Travelers also raises the question that, in that the terms of the written lease between Ryan and Lead Supplies of the truck involved in the accident provided that insurance, including public liability, was to be carried by Lead Supplies, all liability arising out of the use of the vehicle rests solely upon Lead Supplies or its insurer, Casualty. Travelers argues, therefore, that, in this proceeding, it is entitled to a determination that it should be indemnified by Lead Supplies and/or Casualty in the event Travelers is forced to contribute to the Thomas judgment. Casualty, however, counters with the argument that this Court does not have jurisdiction to decide this issue as such questions are outside the ambit of this lawsuit brought primarily to interpret insurance policies. It would seem that Casualty is clearly sound in maintaining this position. Whether Ryan has any rights against Lead Supplies upon the theory that the latter breached its lease agreement in failing to procure the insurance referred to in the lease, is a matter outside the issues herein and has not been litigated in this Court.

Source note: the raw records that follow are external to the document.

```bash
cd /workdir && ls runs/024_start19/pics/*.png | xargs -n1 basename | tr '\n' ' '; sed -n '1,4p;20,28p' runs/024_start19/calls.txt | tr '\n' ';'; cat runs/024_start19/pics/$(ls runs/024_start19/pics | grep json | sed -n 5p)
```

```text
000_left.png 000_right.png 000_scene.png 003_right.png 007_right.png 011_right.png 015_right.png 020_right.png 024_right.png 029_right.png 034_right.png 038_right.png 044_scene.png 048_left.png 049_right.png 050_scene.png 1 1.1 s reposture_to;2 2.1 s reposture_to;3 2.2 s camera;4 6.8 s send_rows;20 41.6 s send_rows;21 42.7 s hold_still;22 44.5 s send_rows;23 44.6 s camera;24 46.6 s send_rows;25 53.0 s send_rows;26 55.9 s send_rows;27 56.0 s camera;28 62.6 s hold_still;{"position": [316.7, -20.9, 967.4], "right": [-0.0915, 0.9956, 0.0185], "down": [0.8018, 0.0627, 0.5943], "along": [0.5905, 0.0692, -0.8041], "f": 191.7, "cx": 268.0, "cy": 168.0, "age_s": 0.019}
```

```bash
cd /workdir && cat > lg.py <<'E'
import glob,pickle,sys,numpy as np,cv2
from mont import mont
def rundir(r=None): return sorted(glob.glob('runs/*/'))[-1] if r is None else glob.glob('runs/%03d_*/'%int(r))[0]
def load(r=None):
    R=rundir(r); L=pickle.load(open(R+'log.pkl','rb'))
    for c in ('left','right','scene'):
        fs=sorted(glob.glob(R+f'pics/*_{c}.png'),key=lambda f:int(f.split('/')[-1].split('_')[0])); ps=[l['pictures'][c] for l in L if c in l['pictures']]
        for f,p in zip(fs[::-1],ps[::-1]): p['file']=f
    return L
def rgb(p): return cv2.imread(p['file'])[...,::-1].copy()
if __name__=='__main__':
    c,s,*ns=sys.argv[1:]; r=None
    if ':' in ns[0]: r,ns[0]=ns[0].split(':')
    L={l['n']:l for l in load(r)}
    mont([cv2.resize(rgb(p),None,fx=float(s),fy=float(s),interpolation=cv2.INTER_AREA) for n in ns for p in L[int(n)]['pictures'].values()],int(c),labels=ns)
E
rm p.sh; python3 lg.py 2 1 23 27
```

Travelers also asks this Court to determine whether Ryan, the named insured in the Travelers policy, is an insured under the policy issued by Casualty to Lead Supplies. The definition of an insured in the main body of Casualty’s policy includes “any person while using the automobile and any person or organization legally responsible for the use thereof.” This clause, standing alone, would identify Ryan as an insured. But in that the policy’s “hired automobiles” endorsement written specifically to cover the situation where the named insured, Lead Supplies, hired, leased, or rented motor vehicles from another, an insured is stated as anyone defined as an insured in the main body of the policy “except * * * the owner or any lessee, other than the named insured, of the automobile * * Ryan, being the owner of the tractor-trailer unit in question, is clearly excluded from coverage as an insured under that endorsement. It seems clear, therefore, that there is no ambiguity in these two definitions of an insured and there is no conflict between such definitions. Under the Casualty policy, the “hired automobiles” endorsement relates to one specific situation — namely the occurrence when the named insured obtains motor vehicles under lease. Agreements relating to a specific circumstance must be distinguished from the primary coverage in Casualty’s insurance contract, which purported to cover no more than six personal .automobiles. It follows from the foregoing that the Court finds that Ryan is not an insured under Casualty’s policy.
The proposed findings of fact to be submitted by plaintiff herein may include findings consistent with the foregoing. Further hearing with respect to proposed findings of fact and conclusions of law herein will be had before this Court on September 12, 1960, at ten o’clock A.M.